Photo Credit: Jewish Press

As the Nine Days come to a close with the somber experience of Tisha B’Av, we now happily greet Shabbos Nachamu. But what are we really comforted with? We are still bereft of the Beis HaMikdash! We are still under the subjugation of the gentiles. Antisemitism is breaking out all over the globe, especially in places like France, even burning a Sefer Torah in Sweden! We lull ourselves into pseudo-comfort with concerts and barbecues and a plethora of weddings, but what is the real nachamu nachamu ami?

One aspect of the comfort is the fact that we just spent Three Weeks re-evaluating our attitude towards hoping for Mashiach. We strengthened our concentration on prayers such as, “Ki liyshu’ascha kivinu kol hayom – For your salvation I hope everyday,” in Shemoneh Esrei and “Racheim na, Hashem Elokeinu, al Yisrael amecha – Have mercy, Hashem our G-d, on Yerushalayim Your city,” and in Aleinu when we said with deeper feeling, “Al kein n’kaveh l’cha, Hashem Elokeinu, liros m’heira b’siferas uzecha – And therefore we hope, Hashem our G-d, to see speedily Your glorious strength,” and in our bentching, with “Bonei b’rachamov Yerushalayim.” These changes will certainly help to usher in the Redemption which is a true comfort.
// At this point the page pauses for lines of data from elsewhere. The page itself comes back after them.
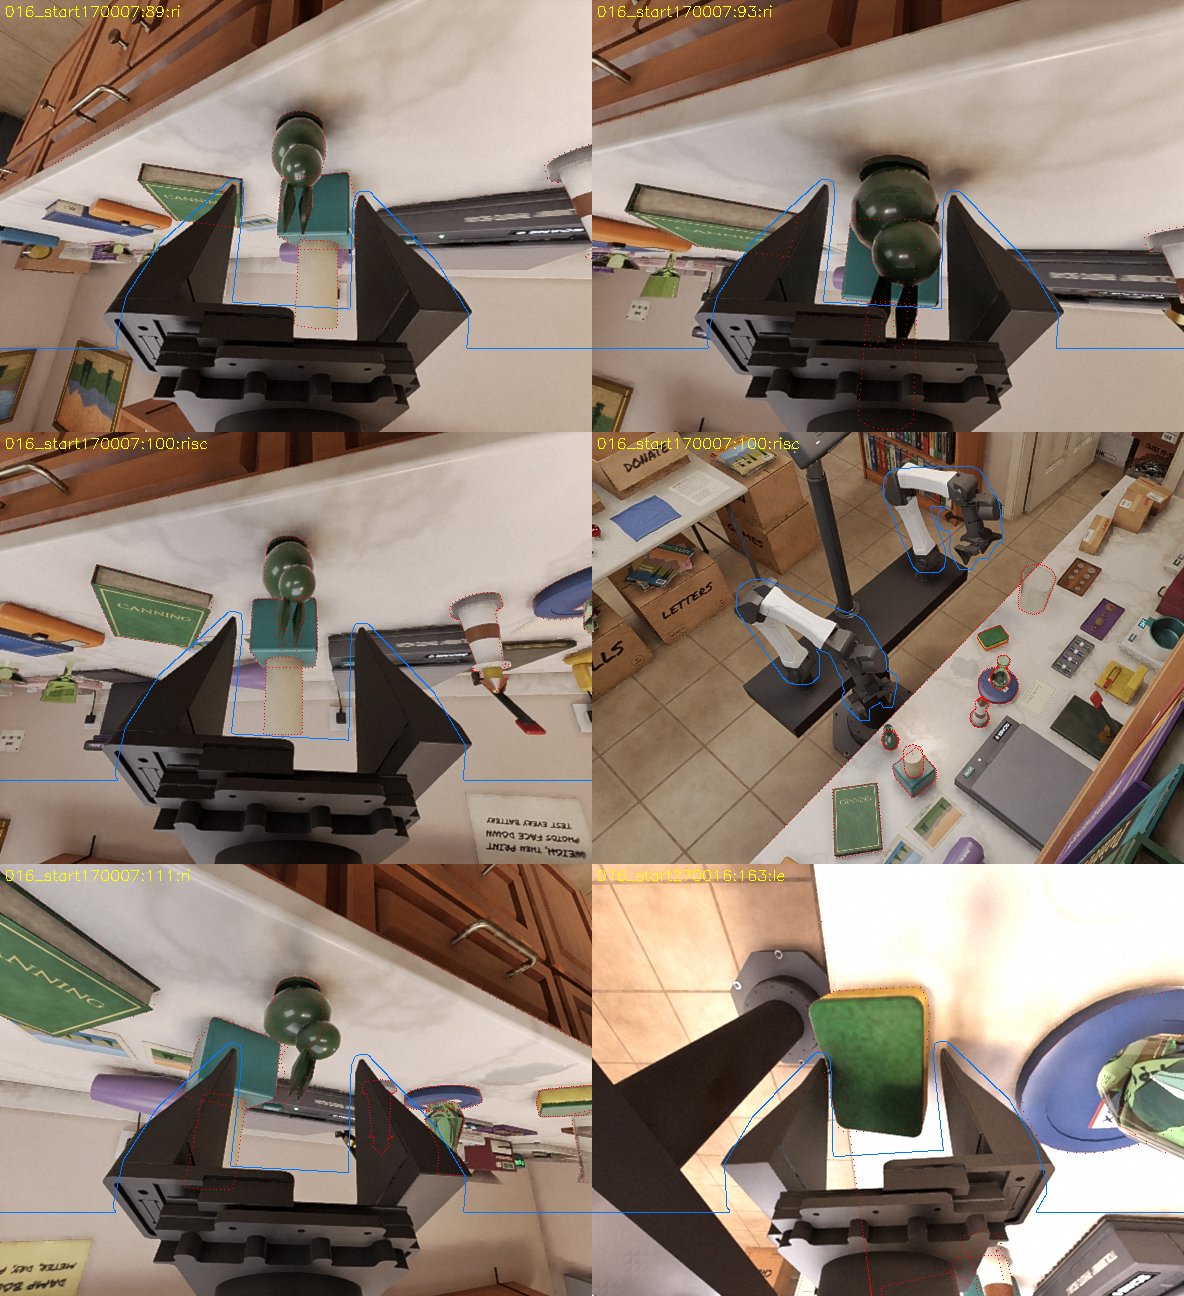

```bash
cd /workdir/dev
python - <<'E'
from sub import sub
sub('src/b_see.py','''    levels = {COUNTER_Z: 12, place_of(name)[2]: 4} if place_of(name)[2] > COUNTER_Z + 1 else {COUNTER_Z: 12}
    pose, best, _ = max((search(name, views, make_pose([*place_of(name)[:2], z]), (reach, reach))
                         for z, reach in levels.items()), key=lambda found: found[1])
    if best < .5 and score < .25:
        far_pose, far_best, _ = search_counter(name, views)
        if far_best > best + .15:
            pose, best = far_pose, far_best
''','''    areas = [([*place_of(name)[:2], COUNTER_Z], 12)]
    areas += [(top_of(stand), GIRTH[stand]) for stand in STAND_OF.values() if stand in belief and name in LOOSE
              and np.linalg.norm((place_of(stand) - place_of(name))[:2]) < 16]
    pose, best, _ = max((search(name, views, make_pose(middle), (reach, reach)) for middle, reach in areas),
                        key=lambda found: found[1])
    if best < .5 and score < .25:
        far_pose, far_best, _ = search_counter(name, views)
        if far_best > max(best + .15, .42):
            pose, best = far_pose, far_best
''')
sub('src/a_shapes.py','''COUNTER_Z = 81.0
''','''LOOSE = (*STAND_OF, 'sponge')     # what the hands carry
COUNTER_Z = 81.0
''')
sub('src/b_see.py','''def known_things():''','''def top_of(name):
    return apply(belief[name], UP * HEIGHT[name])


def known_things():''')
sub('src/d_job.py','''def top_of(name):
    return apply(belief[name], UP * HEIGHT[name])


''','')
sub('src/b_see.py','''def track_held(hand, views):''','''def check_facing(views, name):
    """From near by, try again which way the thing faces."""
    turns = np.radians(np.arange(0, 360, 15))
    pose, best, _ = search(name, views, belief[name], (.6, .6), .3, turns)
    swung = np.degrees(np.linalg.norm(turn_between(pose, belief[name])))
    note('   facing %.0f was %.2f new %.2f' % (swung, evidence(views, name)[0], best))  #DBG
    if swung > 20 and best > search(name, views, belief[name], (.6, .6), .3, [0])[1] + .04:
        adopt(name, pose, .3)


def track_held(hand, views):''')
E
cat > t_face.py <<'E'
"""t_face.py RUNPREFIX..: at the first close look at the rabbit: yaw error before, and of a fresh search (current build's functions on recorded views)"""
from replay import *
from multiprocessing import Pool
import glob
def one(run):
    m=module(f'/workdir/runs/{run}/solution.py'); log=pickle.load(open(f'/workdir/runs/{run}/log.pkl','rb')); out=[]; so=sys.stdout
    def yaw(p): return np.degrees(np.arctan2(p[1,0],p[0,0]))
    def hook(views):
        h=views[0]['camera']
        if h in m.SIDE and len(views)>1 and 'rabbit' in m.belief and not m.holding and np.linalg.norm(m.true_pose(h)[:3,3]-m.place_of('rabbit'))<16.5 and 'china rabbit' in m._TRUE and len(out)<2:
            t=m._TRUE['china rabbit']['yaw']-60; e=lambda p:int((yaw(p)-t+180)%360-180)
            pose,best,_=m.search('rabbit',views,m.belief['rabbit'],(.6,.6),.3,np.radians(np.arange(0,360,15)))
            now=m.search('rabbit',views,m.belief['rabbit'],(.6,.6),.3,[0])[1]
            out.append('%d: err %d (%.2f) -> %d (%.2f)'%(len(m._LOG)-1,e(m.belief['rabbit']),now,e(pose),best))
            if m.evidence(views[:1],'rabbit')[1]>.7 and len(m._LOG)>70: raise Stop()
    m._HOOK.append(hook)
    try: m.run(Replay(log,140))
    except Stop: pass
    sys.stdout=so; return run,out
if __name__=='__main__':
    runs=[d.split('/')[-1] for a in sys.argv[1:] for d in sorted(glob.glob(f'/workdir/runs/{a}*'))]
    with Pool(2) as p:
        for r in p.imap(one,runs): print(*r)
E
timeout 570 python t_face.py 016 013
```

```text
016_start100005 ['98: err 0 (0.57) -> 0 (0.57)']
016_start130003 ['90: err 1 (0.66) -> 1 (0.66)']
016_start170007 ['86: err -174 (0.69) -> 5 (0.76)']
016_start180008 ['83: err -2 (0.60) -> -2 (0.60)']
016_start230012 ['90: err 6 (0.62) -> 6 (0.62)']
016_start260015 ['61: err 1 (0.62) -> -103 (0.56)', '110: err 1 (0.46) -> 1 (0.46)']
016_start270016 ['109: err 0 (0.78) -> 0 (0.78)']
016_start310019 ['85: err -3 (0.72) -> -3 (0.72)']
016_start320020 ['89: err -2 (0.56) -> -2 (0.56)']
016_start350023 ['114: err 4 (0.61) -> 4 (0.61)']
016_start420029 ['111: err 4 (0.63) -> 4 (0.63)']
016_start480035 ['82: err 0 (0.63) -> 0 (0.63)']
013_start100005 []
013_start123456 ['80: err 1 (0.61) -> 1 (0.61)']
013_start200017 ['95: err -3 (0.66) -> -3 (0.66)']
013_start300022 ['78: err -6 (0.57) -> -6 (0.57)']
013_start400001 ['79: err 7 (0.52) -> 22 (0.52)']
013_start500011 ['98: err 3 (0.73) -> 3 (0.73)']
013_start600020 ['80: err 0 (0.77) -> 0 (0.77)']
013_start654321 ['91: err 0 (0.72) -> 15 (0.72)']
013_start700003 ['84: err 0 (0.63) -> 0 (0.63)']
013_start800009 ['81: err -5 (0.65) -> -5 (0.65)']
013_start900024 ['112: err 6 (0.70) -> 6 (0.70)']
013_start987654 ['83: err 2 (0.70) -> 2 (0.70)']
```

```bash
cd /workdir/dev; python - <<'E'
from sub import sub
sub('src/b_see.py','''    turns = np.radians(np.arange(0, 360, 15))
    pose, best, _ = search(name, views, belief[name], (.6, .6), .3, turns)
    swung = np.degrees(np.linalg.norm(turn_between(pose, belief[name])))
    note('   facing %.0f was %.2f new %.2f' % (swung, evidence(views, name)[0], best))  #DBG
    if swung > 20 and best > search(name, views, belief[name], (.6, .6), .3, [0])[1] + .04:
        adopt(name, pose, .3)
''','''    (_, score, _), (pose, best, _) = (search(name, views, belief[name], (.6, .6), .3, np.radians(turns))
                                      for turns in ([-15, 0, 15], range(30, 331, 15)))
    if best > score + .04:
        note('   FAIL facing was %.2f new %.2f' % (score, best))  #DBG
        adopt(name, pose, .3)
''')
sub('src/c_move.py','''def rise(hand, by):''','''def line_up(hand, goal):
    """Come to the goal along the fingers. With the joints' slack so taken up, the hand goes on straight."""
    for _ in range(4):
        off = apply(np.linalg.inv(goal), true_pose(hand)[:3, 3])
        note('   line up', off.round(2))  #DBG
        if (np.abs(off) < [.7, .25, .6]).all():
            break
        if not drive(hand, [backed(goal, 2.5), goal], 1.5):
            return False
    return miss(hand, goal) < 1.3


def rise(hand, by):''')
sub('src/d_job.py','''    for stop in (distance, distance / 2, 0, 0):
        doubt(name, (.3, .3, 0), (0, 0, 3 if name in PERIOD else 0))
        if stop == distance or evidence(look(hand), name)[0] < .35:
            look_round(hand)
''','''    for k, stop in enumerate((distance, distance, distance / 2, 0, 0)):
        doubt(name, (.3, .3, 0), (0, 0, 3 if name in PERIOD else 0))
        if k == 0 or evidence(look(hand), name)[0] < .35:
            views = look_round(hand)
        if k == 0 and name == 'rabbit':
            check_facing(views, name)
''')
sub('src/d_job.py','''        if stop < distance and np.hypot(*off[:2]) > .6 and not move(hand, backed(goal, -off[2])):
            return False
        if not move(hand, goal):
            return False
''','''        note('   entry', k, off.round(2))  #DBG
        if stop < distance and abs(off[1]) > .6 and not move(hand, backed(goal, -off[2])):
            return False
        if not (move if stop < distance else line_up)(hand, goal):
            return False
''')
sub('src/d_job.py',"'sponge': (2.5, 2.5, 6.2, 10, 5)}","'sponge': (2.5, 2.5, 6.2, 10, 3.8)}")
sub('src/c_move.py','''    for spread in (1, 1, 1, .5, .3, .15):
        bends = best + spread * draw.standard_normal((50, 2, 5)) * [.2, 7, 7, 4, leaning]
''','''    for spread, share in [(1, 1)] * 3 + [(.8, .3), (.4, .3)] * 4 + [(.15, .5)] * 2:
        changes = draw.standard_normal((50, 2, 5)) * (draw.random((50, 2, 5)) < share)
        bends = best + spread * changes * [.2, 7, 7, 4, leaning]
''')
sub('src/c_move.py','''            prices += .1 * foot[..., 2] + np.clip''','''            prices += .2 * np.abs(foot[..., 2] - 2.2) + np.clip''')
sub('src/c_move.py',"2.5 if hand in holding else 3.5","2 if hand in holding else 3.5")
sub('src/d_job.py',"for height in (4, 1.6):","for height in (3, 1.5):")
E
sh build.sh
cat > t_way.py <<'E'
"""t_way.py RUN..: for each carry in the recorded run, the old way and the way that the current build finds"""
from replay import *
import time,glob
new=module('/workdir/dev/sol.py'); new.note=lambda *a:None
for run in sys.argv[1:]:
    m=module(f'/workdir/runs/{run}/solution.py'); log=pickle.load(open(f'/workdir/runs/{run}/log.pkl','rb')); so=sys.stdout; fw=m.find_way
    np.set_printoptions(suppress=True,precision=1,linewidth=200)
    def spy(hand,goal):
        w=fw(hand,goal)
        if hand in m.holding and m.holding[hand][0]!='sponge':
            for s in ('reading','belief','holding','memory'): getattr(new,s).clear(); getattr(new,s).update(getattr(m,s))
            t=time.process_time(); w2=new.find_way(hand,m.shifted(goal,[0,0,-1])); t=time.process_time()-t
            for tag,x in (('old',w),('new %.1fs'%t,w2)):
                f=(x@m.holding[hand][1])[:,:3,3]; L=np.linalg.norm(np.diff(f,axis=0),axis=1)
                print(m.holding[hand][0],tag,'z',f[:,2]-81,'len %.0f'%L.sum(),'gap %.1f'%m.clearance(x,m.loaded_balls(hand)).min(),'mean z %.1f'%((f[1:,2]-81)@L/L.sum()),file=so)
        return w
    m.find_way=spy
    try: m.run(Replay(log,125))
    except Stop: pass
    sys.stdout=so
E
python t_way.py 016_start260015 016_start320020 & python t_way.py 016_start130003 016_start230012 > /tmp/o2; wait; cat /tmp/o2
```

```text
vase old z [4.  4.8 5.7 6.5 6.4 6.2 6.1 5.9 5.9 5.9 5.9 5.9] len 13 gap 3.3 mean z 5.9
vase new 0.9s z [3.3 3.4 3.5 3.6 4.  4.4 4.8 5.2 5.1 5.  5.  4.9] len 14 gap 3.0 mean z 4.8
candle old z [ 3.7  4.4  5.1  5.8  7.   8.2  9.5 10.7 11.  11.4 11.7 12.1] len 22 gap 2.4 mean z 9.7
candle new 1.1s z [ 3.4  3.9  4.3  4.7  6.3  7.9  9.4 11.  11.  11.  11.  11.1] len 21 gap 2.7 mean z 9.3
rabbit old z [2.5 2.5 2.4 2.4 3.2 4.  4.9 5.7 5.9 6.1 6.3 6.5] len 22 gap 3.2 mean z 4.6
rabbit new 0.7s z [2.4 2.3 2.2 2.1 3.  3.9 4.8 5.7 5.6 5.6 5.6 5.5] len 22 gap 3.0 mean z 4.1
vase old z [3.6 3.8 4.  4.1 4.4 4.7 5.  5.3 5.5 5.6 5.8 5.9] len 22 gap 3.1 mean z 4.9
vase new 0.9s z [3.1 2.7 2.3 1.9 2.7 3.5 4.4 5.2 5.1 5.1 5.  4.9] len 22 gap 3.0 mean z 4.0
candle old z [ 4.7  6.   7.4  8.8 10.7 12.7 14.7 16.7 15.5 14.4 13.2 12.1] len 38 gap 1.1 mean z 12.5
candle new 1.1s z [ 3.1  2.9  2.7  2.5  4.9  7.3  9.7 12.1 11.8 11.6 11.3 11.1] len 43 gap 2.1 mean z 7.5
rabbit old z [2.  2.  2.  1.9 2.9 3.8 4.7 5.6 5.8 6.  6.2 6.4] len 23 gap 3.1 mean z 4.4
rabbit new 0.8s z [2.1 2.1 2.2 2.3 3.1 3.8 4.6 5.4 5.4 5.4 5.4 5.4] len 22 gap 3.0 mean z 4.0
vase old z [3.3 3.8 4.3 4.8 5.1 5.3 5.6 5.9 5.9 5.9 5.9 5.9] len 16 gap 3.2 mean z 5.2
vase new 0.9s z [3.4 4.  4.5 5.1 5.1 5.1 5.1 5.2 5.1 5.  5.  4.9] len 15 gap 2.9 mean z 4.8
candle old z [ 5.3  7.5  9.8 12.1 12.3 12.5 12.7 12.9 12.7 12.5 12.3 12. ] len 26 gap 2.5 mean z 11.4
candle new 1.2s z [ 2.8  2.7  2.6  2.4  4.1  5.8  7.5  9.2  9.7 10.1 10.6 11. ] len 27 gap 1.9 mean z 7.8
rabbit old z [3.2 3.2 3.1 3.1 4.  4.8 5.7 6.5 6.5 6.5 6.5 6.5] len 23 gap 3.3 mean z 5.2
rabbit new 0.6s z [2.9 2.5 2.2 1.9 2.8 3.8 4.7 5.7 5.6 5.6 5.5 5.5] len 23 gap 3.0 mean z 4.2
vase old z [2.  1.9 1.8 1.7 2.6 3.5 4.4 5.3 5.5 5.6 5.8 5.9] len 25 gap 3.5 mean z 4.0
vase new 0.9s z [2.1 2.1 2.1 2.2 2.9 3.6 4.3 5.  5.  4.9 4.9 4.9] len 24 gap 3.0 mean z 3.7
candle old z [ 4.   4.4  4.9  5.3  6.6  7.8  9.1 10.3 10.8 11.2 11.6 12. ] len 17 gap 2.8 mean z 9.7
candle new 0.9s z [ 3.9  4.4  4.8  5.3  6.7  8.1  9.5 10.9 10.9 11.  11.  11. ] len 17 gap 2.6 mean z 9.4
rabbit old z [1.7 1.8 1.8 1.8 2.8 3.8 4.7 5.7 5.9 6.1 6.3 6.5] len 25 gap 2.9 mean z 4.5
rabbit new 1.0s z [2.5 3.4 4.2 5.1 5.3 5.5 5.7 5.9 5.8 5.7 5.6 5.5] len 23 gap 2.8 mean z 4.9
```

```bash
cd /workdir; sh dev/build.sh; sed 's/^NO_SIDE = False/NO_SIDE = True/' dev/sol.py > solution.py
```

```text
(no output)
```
Here’s another improvement idea. I would like to pose to my dear readers a question. If you had no knowledge of any commentary by the Sages and I asked you why you think Hashem ‘closed up’ His House, the Temple, and moved out of the neighborhood (for that is essentially what the destruction of the Beis HaMikdash amounted to), what would you say was the reason that Hashem chose to leave us? I believe most people would conjecture that it was something between us and Hashem, bein adom laMakom. Perhaps, Hashem found our prayers lacking or we weren’t thinking about Him enough. Perhaps it was because we weren’t studying enough Torah, or we weren’t wearing our tefillin with the proper concentration and with a clean body. Maybe Hashem was disgusted that we didn’t learn the intricate laws of Shabbos or kashrus properly. These would all be logical assumptions for why Hashem packed up His bags, closed down His House, and moved back to Heaven.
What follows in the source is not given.